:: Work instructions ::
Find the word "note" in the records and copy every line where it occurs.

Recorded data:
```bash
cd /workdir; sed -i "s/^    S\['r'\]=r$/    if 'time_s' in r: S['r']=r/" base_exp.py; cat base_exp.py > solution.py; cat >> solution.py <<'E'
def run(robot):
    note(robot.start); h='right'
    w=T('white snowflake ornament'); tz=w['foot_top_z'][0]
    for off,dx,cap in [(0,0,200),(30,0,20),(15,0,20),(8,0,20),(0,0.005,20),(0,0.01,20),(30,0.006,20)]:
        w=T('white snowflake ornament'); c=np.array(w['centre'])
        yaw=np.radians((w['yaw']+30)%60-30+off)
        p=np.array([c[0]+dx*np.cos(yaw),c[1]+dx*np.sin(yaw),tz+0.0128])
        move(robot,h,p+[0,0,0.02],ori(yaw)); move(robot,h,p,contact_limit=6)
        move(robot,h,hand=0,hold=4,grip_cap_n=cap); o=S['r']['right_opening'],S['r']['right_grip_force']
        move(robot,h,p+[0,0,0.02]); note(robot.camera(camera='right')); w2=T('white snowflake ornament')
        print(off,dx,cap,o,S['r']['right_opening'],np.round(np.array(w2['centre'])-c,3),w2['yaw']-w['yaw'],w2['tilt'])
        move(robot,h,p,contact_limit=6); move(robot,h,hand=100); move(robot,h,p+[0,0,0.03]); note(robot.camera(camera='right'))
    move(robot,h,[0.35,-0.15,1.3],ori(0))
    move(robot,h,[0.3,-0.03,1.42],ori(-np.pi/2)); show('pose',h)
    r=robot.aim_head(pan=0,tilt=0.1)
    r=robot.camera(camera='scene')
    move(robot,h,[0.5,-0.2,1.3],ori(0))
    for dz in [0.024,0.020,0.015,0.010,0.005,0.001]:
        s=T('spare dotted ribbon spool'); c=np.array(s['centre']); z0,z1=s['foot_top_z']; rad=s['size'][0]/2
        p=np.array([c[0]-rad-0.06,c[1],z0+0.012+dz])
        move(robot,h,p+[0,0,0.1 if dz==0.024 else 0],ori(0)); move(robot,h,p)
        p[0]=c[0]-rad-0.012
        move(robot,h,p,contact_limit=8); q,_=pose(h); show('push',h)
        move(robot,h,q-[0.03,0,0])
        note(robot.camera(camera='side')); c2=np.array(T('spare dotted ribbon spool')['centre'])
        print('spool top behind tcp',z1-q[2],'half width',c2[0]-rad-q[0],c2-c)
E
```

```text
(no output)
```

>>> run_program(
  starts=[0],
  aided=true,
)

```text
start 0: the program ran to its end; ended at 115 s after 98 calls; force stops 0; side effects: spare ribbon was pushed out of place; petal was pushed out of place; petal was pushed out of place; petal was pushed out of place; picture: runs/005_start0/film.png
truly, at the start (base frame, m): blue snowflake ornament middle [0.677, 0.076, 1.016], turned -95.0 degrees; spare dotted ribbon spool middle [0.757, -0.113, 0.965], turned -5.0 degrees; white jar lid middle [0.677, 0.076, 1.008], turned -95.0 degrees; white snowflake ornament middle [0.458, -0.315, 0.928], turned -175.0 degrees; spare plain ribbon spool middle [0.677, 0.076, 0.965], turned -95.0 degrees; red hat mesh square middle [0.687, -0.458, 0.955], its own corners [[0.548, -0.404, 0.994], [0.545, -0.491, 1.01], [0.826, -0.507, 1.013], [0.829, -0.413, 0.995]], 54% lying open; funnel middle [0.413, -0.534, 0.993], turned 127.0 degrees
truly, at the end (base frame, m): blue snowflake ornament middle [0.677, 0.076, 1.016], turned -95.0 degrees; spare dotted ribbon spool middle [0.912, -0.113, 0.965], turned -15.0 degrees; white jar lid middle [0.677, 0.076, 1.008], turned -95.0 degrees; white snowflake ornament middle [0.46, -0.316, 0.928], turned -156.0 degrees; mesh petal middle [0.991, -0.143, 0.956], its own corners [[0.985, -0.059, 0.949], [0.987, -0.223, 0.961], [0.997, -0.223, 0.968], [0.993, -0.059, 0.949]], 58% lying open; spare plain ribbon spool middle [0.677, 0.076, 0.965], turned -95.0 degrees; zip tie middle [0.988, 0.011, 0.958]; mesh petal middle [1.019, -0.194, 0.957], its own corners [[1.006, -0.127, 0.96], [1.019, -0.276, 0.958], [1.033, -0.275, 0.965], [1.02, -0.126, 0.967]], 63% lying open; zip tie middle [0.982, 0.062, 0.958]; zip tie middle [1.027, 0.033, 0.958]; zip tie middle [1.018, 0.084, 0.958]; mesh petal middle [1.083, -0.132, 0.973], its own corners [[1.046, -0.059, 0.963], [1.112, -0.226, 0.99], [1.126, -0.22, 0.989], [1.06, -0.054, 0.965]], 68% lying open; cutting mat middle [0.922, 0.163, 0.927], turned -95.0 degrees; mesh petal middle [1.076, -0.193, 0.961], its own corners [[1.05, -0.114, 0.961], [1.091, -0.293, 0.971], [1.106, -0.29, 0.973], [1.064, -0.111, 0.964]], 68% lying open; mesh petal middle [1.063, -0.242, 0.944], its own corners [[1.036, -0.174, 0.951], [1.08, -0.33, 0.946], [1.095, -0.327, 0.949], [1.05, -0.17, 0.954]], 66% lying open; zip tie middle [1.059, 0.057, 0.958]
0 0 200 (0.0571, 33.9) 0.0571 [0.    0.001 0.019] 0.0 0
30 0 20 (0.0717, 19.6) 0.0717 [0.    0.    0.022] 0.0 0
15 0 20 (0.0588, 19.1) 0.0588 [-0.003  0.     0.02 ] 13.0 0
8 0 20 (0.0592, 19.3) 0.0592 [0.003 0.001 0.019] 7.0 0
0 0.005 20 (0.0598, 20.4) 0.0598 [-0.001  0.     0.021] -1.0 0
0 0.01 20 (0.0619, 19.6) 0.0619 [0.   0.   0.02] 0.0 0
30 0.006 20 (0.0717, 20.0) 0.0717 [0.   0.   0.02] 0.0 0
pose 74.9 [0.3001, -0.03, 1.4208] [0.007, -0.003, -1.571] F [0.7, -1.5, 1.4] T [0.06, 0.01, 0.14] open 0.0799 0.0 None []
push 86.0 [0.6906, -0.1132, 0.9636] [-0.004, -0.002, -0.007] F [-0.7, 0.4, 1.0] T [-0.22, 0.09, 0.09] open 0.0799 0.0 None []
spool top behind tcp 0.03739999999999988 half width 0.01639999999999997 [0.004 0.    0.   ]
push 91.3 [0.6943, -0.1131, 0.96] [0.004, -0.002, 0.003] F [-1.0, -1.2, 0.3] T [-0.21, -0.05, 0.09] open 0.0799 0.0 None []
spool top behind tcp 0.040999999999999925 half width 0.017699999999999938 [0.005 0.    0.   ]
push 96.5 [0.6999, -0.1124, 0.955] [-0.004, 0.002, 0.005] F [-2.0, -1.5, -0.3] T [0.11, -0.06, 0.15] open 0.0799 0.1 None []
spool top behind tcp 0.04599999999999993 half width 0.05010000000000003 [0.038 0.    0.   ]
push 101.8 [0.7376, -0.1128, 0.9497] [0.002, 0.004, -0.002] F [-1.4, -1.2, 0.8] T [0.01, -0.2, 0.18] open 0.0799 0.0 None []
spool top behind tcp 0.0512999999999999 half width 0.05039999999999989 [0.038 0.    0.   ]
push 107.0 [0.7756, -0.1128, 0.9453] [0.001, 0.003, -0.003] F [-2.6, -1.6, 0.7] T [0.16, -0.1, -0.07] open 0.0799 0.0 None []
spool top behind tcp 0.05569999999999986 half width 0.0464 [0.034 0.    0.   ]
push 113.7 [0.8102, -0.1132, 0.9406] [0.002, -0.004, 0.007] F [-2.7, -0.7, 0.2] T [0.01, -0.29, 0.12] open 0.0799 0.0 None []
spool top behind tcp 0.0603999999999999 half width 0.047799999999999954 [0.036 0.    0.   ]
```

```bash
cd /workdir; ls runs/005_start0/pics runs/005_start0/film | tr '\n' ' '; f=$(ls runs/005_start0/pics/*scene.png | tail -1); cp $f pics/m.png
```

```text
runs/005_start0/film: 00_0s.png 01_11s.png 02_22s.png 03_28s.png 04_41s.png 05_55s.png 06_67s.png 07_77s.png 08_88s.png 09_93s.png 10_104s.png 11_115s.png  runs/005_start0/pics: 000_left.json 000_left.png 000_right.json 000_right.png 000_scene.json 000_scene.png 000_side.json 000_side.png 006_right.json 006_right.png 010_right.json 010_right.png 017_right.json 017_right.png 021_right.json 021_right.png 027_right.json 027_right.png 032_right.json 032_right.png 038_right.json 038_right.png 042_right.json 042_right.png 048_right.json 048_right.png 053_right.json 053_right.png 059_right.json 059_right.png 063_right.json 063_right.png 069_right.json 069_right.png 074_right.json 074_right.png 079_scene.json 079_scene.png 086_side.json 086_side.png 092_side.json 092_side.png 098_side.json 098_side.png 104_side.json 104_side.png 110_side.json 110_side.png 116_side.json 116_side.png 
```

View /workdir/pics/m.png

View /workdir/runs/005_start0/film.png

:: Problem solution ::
    note(robot.start); h='right'
        move(robot,h,p+[0,0,0.02]); note(robot.camera(camera='right')); w2=T('white snowflake ornament')
        move(robot,h,p,contact_limit=6); move(robot,h,hand=100); move(robot,h,p+[0,0,0.03]); note(robot.camera(camera='right'))
        note(robot.camera(camera='side')); c2=np.array(T('spare dotted ribbon spool')['centre'])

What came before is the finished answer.